The truth is we struggle. We don’t always remember who we are and what we are to do. This past week I struggled mightily. In my home life, sometimes I feel pulled in different directions. So as Ravinia did her school work, I grabbed laundry and started doing a chore I normally love but hadn’t planned on doing that day. Grumbling to God about it, I began and then it became a song:
Everybody wants to be served. (angrily)
Everybody wants to be served. (truthfully)
But in the kingdom of God we all serve each other (discoveringly)
And that’s how we honor the Lord. (happily)
And then my service was a joy. It wasn’t just about clean clothes or a load a day, it was joyful service and honoring God who is most worthy of being served but who serves his people time and again, from Abraham and Moses to you and me. He gives generously and calls us to be like him…free the slaves because he does, love the unworthy because he does. He is the same through all of scripture and it is all there for us to read so as to know him and enjoy him, and then we will know who we are and how we are to live.
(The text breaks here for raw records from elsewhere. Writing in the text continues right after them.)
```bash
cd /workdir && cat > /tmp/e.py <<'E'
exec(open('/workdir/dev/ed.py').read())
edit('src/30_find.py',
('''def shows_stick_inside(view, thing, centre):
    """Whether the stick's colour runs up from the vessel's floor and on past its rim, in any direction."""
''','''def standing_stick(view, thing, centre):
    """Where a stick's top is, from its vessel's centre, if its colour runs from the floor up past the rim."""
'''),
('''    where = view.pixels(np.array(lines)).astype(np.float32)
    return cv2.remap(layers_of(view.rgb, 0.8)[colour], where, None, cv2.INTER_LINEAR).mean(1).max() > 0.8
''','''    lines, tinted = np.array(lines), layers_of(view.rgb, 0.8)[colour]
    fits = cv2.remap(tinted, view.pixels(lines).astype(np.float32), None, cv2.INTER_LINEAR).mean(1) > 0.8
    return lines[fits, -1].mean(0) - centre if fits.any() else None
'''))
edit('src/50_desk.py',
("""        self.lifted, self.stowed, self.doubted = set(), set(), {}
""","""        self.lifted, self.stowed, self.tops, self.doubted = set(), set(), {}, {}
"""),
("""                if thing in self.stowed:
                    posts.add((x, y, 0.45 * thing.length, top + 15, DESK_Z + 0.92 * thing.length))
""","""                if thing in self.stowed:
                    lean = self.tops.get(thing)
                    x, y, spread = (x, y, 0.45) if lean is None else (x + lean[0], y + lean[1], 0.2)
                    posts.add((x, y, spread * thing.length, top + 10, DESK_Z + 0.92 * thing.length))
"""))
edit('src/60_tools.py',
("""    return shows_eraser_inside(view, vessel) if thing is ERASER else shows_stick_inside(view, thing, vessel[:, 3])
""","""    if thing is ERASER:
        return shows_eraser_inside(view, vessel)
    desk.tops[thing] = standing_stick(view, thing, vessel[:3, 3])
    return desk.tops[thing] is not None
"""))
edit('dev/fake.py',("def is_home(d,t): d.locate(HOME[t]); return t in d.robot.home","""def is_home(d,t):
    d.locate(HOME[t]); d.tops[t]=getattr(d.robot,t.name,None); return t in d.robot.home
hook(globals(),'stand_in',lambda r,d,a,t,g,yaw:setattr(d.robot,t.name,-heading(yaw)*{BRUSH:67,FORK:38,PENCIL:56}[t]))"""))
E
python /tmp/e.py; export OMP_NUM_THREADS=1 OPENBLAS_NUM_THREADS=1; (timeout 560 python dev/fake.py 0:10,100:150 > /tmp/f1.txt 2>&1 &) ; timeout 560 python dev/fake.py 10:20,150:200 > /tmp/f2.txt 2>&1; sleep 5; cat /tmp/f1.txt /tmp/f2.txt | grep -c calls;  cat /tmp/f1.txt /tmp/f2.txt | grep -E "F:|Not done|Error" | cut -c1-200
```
That’s the good news.


I read this tonight to Julie and Ashley and Nikki and Rachel. Julie asked me to blog sermons. To write what I would say if I were preaching a sermon, and then read it to them every week. You know, I don’t know if that’s going to happen, but I have found out (last year in October) that I need to be asked to write. So maybe I will. I’m not a pastor, but I have this idea that everyone should try writing a sermon just like everyone should try poetry: not to be famous but to learn the art and to appreciate the craft and to honor the professionals they know.